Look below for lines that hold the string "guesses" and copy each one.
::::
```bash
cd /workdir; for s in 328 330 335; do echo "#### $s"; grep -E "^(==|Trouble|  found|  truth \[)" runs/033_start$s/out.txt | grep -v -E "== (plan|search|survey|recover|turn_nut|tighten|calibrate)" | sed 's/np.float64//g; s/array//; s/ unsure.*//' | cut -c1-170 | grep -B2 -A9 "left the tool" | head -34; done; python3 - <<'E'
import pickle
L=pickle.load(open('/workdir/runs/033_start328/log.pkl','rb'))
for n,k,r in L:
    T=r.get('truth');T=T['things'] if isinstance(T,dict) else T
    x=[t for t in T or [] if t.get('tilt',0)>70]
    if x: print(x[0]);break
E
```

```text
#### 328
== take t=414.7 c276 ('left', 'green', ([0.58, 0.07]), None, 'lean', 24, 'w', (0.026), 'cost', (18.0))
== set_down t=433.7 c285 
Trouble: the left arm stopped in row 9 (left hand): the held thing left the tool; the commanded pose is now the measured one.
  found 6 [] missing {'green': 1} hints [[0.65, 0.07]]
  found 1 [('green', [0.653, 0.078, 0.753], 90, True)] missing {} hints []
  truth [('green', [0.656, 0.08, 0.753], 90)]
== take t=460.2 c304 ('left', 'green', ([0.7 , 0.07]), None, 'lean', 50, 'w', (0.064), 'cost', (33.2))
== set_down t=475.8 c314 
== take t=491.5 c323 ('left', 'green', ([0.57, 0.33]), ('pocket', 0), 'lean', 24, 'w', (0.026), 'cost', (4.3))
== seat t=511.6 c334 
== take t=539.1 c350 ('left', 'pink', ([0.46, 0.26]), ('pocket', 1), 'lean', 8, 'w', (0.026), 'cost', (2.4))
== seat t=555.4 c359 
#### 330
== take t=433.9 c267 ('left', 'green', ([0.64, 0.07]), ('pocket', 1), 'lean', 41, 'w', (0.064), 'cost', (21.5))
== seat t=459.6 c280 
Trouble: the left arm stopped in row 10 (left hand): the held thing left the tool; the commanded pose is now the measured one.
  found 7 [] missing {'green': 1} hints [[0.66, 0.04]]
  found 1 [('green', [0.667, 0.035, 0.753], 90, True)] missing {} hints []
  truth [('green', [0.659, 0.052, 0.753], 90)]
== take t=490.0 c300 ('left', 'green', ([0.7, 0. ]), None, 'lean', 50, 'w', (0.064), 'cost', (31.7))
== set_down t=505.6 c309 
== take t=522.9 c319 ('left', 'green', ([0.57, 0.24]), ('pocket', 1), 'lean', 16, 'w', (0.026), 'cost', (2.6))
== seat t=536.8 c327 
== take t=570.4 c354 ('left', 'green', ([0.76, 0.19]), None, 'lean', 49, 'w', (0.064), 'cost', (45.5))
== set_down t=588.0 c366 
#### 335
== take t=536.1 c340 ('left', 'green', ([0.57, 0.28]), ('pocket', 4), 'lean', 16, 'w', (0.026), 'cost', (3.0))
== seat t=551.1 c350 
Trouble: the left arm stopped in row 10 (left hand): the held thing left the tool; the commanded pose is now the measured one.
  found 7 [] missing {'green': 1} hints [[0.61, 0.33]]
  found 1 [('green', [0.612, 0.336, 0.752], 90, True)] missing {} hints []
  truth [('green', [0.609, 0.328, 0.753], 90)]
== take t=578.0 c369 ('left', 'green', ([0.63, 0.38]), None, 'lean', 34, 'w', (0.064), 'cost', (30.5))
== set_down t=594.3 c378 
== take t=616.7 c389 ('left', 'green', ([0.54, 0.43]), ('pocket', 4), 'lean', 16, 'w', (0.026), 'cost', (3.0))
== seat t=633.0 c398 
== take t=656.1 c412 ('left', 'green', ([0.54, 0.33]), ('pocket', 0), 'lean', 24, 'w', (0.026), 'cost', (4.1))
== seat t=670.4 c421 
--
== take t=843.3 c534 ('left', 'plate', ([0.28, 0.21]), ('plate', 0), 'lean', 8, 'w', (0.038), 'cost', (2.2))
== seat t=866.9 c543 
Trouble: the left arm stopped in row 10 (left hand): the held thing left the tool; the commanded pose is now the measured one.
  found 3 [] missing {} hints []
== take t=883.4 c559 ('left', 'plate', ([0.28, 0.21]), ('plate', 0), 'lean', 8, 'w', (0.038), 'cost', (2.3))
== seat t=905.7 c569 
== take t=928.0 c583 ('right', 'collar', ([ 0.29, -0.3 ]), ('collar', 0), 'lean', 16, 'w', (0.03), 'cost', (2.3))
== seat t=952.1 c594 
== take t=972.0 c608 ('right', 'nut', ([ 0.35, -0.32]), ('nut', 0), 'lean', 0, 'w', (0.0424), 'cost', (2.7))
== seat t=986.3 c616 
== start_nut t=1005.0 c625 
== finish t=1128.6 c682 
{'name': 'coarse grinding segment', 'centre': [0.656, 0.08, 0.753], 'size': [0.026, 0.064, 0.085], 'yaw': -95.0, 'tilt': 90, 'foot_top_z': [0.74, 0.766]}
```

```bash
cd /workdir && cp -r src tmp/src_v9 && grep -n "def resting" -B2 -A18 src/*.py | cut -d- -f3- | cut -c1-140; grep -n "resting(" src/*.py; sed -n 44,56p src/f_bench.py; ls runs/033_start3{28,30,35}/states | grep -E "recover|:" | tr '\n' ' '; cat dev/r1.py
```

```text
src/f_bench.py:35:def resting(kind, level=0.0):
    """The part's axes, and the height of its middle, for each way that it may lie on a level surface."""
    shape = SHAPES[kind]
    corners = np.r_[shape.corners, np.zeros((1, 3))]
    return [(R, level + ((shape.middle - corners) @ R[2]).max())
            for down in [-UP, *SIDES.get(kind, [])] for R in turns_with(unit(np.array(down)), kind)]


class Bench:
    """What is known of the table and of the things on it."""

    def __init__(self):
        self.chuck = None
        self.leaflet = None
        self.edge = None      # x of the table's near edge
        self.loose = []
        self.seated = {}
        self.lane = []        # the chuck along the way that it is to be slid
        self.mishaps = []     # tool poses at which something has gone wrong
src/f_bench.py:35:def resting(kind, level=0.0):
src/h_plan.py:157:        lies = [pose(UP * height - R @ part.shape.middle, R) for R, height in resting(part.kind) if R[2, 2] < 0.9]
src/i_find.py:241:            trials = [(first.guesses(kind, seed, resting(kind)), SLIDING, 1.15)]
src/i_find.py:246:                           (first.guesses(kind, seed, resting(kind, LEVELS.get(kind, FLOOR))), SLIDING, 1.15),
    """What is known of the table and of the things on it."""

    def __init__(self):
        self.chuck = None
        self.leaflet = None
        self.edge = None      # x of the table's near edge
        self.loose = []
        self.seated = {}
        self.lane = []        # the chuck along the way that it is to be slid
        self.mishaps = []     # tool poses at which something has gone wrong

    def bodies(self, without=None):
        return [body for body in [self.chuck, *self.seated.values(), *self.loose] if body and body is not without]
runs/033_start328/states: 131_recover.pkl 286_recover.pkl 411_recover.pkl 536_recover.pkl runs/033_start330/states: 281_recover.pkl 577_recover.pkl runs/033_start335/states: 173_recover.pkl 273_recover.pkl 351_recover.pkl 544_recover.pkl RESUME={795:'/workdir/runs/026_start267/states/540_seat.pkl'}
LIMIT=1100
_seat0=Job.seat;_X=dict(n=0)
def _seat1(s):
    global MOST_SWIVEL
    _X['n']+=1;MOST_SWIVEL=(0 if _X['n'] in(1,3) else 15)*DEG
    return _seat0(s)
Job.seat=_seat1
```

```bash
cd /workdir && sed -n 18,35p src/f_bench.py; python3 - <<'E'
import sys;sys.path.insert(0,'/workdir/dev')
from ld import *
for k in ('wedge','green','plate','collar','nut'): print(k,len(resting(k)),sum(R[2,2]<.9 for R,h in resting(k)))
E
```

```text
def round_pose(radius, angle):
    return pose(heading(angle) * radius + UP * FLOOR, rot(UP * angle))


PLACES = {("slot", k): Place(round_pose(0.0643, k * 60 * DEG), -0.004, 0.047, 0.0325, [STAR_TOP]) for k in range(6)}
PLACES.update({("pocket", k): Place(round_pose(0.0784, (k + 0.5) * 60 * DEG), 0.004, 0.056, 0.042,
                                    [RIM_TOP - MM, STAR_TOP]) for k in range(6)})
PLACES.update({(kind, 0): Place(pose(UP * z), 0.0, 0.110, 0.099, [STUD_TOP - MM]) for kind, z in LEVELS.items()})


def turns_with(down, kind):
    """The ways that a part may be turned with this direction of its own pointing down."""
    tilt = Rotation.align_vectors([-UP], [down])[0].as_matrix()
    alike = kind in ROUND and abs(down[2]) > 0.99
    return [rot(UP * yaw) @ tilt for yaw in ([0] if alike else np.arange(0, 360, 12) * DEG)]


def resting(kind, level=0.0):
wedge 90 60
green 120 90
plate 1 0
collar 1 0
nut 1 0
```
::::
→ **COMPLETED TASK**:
src/i_find.py:241:            trials = [(first.guesses(kind, seed, resting(kind)), SLIDING, 1.15)]
src/i_find.py:246:                           (first.guesses(kind, seed, resting(kind, LEVELS.get(kind, FLOOR))), SLIDING, 1.15),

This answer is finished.